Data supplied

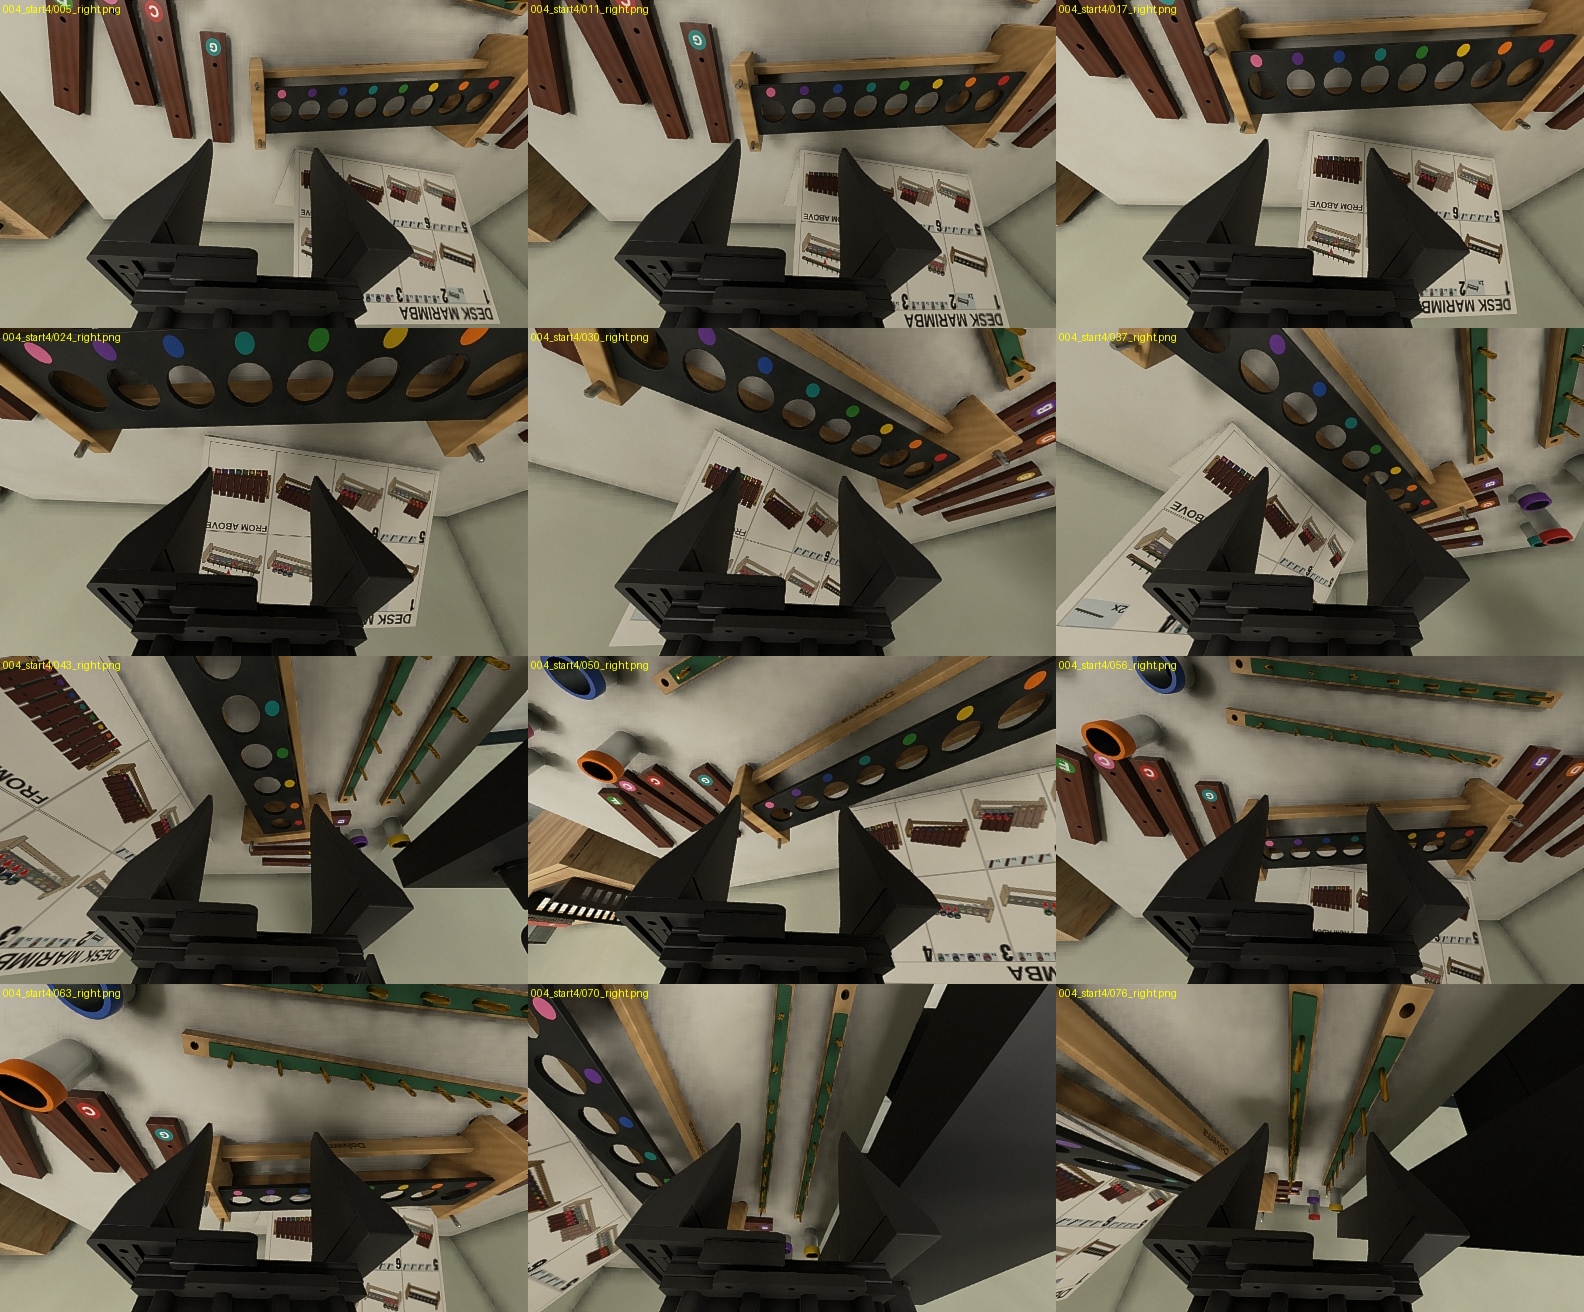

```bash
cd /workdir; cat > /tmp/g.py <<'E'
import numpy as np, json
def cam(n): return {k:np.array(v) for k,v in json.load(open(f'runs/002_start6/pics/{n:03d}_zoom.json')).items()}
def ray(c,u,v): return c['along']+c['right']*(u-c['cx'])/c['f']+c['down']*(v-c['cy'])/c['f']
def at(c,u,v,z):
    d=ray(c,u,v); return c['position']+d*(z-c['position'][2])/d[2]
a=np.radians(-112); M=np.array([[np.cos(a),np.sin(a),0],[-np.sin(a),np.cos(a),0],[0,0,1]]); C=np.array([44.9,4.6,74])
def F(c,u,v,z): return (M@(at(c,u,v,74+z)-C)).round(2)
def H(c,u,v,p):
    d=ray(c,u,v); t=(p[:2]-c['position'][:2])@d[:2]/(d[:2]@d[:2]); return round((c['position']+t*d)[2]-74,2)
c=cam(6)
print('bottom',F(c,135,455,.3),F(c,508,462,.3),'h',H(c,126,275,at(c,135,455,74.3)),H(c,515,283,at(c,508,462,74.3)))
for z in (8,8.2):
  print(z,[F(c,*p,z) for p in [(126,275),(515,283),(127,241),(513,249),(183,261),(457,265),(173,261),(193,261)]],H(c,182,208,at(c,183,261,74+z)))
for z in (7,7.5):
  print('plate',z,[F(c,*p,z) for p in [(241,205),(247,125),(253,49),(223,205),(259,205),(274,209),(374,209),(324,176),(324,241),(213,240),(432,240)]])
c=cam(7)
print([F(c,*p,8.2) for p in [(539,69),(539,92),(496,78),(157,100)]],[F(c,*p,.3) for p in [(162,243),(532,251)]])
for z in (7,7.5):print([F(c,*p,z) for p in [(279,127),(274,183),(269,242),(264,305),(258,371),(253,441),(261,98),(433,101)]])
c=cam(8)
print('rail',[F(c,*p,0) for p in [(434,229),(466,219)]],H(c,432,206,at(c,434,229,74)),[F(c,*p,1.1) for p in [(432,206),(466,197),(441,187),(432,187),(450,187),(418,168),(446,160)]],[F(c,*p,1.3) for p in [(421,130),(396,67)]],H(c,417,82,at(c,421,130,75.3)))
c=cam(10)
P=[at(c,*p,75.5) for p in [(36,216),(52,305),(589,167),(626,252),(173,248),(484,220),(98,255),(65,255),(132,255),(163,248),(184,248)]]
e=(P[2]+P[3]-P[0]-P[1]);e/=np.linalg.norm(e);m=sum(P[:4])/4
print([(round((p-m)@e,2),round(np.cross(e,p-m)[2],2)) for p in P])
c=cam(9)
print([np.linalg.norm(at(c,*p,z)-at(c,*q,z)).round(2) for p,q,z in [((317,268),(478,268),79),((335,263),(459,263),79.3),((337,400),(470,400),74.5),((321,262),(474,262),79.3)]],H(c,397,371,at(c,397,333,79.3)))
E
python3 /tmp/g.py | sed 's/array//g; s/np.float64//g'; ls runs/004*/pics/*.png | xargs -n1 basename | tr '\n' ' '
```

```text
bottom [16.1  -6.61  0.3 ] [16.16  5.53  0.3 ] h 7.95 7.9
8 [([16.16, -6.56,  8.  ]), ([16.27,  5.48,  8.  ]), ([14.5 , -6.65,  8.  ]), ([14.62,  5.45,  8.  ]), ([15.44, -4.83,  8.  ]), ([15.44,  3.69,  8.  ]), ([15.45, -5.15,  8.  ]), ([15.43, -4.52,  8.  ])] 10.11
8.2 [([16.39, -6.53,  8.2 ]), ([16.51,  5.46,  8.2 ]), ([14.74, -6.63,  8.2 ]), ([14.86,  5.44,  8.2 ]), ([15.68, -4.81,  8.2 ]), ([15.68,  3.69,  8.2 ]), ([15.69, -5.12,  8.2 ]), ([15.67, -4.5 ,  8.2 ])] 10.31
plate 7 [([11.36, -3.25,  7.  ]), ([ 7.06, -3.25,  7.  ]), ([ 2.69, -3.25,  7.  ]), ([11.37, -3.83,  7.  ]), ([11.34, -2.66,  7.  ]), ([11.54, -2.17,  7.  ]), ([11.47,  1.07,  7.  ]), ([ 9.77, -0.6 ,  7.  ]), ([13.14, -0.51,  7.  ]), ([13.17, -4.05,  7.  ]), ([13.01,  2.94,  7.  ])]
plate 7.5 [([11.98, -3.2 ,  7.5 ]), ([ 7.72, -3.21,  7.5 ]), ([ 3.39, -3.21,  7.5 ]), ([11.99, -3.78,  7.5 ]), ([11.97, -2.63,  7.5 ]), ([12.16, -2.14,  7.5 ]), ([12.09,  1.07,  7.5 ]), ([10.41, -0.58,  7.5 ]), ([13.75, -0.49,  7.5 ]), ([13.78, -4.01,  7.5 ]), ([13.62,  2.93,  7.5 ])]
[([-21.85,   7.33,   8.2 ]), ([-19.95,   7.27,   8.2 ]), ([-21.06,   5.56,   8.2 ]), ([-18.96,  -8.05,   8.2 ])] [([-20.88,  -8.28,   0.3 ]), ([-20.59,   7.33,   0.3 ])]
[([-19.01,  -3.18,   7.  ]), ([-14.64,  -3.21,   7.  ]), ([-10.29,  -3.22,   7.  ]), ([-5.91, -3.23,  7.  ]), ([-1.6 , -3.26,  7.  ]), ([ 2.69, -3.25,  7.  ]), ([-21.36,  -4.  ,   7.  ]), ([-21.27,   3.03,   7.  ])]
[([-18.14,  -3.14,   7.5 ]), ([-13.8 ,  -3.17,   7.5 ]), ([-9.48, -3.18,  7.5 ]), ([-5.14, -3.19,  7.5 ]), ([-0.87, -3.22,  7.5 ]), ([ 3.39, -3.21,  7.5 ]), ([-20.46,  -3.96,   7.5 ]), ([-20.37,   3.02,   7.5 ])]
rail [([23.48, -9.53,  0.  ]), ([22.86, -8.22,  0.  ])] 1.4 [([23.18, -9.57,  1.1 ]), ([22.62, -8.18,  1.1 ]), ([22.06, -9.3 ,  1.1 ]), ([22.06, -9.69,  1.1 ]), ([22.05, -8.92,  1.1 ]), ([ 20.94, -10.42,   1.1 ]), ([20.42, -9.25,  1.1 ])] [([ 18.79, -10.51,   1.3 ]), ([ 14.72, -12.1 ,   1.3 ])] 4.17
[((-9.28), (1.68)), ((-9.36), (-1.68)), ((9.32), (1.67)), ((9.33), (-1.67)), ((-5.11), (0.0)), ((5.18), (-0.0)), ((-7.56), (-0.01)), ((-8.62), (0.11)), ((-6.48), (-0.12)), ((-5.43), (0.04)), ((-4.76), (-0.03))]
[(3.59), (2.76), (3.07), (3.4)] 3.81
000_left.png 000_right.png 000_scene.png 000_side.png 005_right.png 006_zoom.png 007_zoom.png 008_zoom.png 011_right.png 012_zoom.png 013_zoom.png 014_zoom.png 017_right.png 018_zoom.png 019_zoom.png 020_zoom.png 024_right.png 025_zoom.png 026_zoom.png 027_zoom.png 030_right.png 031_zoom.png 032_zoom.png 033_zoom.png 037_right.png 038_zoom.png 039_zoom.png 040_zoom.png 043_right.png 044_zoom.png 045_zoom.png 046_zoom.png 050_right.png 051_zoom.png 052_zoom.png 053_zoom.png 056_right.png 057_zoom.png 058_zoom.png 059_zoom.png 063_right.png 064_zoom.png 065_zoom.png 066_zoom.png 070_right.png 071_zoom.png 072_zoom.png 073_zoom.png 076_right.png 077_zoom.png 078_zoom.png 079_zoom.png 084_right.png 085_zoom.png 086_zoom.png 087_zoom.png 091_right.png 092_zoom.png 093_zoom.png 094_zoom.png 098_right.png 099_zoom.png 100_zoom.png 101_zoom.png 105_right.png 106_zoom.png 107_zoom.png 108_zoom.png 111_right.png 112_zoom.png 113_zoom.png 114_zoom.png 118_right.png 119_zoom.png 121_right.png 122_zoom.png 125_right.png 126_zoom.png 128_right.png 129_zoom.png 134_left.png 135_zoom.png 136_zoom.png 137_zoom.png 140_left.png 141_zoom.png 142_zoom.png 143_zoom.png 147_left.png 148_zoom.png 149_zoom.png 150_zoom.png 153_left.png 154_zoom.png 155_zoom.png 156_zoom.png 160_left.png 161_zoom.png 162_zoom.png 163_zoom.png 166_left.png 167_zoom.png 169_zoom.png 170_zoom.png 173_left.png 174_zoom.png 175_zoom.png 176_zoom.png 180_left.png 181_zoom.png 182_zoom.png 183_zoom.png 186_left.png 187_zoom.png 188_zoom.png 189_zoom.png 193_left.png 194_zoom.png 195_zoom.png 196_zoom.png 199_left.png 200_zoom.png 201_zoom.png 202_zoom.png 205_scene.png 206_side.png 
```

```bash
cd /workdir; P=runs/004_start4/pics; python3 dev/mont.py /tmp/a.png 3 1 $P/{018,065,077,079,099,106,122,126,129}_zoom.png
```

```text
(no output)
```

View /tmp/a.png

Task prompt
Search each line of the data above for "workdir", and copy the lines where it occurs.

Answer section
cd /workdir; cat > /tmp/g.py <<'E'
cd /workdir; P=runs/004_start4/pics; python3 dev/mont.py /tmp/a.png 3 1 $P/{018,065,077,079,099,106,122,126,129}_zoom.png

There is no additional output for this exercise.